Fast hydrological model calibration based on the heterogeneous parallel computing accelerated shuffled complex evolution method

• Published in: Engineering optimization Vol. 50; no. 1; pp. 106 - 119
• Main Authors: Kan, Guangyuan, He, Xiaoyan, Ding, Liuqian, Li, Jiren, Hong, Yang, Zuo, Depeng, Ren, Minglei, Lei, Tianjie, Liang, Ke
• Format: Journal Article
• Language: English
• Published: Abingdon Taylor & Francis 02.01.2018; Taylor & Francis Ltd
• Subjects: Atmospheric pressure; Calibration; Computing time; CUDA; Evolution; heterogeneous parallel computing; Hydrologic models; Hydrology; Hydrometeorology; Model calibration; OpenMP; Rainfall; Rainfall-runoff relationships; Sensitivity analysis; Simulation; Xinanjiang model
• ISSN: 0305-215X; 1029-0273
• DOI: 10.1080/0305215X.2017.1303053

Hydrological model calibration has been a hot issue for decades. The shuffled complex evolution method developed at the University of Arizona (SCE-UA) has been proved to be an effective and robust optimization approach. However, its computational efficiency deteriorates significantly when the amount of hydrometeorological data increases. In recent years, the rise of heterogeneous parallel computing has brought hope for the acceleration of hydrological model calibration.
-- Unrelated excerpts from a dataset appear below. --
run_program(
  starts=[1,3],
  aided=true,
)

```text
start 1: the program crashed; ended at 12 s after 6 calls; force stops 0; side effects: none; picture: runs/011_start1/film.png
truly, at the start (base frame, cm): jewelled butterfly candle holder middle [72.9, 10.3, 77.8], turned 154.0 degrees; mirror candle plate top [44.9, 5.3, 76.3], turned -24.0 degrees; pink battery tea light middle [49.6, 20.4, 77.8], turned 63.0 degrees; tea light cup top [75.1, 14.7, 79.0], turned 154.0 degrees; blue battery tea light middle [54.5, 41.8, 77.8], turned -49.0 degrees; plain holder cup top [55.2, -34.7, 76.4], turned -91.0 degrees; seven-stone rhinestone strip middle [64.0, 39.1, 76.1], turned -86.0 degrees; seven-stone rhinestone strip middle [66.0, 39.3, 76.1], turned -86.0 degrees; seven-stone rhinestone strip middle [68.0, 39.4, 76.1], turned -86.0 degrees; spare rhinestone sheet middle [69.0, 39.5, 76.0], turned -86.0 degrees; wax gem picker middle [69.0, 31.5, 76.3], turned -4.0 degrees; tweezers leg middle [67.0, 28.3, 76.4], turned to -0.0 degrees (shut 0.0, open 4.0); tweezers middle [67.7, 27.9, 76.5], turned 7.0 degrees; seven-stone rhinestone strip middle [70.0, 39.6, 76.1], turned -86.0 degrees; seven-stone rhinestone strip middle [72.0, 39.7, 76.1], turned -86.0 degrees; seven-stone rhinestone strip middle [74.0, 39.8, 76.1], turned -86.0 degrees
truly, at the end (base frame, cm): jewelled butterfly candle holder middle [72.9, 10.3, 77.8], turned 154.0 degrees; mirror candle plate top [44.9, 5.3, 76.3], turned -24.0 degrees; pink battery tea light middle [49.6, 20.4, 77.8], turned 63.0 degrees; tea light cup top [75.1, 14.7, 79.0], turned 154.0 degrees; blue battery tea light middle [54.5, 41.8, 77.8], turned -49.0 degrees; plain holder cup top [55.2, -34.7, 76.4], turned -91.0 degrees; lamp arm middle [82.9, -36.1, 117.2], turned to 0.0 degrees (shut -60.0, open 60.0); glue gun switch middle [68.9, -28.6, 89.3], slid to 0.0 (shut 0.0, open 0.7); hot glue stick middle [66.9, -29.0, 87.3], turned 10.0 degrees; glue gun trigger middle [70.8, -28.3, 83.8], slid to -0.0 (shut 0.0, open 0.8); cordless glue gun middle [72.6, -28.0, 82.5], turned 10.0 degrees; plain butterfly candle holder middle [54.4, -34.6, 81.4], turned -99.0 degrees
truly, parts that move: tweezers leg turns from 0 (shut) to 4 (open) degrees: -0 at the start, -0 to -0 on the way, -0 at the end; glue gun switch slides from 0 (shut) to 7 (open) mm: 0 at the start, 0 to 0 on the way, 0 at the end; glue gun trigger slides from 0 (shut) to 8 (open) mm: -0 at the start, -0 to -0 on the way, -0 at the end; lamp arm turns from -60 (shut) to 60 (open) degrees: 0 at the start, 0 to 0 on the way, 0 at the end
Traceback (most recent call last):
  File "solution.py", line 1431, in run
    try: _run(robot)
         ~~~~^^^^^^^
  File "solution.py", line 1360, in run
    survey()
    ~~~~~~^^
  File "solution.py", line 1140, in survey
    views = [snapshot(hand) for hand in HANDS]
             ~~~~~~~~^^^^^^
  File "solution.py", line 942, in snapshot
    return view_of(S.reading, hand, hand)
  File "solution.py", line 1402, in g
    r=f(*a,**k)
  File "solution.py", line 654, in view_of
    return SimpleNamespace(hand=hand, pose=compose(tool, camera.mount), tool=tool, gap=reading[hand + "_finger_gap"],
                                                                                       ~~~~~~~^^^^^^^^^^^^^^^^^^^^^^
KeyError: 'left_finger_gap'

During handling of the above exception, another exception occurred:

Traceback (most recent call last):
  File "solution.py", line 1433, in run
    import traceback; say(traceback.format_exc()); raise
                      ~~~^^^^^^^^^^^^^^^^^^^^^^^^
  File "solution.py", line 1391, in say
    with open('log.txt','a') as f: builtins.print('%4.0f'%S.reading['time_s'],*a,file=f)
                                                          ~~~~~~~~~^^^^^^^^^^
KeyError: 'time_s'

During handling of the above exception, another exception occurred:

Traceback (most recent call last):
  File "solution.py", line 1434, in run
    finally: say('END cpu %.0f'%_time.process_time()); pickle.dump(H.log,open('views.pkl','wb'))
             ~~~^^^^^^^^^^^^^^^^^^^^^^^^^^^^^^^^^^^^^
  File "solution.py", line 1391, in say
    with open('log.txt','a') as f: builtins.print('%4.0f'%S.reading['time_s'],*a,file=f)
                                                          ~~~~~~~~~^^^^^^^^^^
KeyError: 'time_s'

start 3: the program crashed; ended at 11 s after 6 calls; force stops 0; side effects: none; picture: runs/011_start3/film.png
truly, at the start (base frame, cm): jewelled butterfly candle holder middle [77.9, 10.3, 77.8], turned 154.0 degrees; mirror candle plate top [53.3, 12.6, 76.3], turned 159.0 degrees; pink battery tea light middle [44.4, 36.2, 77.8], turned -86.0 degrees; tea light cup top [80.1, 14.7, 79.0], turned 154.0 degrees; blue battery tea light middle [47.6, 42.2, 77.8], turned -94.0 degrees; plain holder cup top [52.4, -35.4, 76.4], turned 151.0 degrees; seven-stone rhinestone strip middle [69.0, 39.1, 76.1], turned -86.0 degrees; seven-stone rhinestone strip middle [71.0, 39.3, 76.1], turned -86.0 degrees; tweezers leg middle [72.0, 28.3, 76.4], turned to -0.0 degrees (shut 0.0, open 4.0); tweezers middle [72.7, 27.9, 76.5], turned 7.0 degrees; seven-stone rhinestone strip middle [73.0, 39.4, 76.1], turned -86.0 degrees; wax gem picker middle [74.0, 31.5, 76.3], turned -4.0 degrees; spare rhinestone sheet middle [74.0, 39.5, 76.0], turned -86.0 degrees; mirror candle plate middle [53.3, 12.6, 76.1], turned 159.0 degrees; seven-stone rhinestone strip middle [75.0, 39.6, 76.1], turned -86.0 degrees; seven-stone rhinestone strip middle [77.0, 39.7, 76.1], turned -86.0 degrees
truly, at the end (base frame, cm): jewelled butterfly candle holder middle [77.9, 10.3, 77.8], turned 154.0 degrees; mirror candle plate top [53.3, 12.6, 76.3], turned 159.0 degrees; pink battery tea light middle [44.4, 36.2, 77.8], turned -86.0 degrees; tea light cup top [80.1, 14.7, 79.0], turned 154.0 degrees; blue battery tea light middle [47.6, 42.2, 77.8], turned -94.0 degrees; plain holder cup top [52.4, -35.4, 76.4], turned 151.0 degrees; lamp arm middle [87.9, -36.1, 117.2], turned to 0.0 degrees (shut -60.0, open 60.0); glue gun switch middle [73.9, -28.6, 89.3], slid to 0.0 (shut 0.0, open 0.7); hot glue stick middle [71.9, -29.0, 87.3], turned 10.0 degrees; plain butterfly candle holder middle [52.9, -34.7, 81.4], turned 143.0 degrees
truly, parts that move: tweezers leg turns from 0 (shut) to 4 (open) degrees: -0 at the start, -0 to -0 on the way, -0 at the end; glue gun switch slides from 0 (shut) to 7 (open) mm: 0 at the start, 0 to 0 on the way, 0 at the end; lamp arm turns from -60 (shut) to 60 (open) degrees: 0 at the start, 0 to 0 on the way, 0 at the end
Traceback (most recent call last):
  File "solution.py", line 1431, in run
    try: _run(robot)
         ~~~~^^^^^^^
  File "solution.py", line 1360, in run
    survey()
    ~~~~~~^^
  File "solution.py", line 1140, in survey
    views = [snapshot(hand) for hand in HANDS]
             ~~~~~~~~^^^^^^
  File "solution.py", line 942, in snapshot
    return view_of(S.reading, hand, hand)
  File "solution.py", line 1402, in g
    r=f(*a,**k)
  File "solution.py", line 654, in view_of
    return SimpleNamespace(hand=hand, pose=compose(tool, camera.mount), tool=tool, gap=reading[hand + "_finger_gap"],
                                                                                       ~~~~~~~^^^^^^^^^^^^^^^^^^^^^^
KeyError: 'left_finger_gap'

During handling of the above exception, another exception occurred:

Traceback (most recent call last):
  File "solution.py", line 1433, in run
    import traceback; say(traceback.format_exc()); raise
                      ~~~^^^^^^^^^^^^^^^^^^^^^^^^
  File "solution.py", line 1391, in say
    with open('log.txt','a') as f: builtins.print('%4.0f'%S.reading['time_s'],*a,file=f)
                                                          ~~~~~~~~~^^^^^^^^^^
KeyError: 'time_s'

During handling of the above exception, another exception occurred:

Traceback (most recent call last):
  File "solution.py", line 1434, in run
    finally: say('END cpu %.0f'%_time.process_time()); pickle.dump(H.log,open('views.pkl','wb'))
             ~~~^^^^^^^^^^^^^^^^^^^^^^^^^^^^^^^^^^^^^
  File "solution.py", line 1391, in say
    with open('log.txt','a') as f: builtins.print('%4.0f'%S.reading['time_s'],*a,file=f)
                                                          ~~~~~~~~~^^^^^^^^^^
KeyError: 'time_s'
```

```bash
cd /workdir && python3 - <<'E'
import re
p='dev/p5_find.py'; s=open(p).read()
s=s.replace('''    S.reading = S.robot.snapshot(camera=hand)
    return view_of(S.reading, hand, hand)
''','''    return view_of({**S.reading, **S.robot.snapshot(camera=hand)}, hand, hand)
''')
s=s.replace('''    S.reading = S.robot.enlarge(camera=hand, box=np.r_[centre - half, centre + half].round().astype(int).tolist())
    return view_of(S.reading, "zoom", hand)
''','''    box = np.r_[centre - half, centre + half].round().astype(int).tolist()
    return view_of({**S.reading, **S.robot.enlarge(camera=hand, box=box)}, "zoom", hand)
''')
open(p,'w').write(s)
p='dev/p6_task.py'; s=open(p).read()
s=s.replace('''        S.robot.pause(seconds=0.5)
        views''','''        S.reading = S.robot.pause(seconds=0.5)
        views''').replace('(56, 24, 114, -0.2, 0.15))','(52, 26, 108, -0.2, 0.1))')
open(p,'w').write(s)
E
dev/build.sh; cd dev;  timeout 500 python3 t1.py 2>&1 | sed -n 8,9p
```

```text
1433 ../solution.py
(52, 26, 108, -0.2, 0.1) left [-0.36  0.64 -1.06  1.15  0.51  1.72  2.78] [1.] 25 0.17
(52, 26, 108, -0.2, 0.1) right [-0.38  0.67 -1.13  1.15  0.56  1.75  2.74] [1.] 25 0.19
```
This study proposed a parallel SCE-UA method and applied it to the calibration of a watershed rainfall-runoff model, the Xinanjiang model. The parallel method was implemented on heterogeneous computing systems using OpenMP and CUDA. Performance testing and sensitivity analysis were carried out to verify its correctness and efficiency. Comparison results indicated that heterogeneous parallel computing-accelerated SCE-UA converged much more quickly than the original serial version and possessed satisfactory accuracy and stability for the task of fast hydrological model calibration.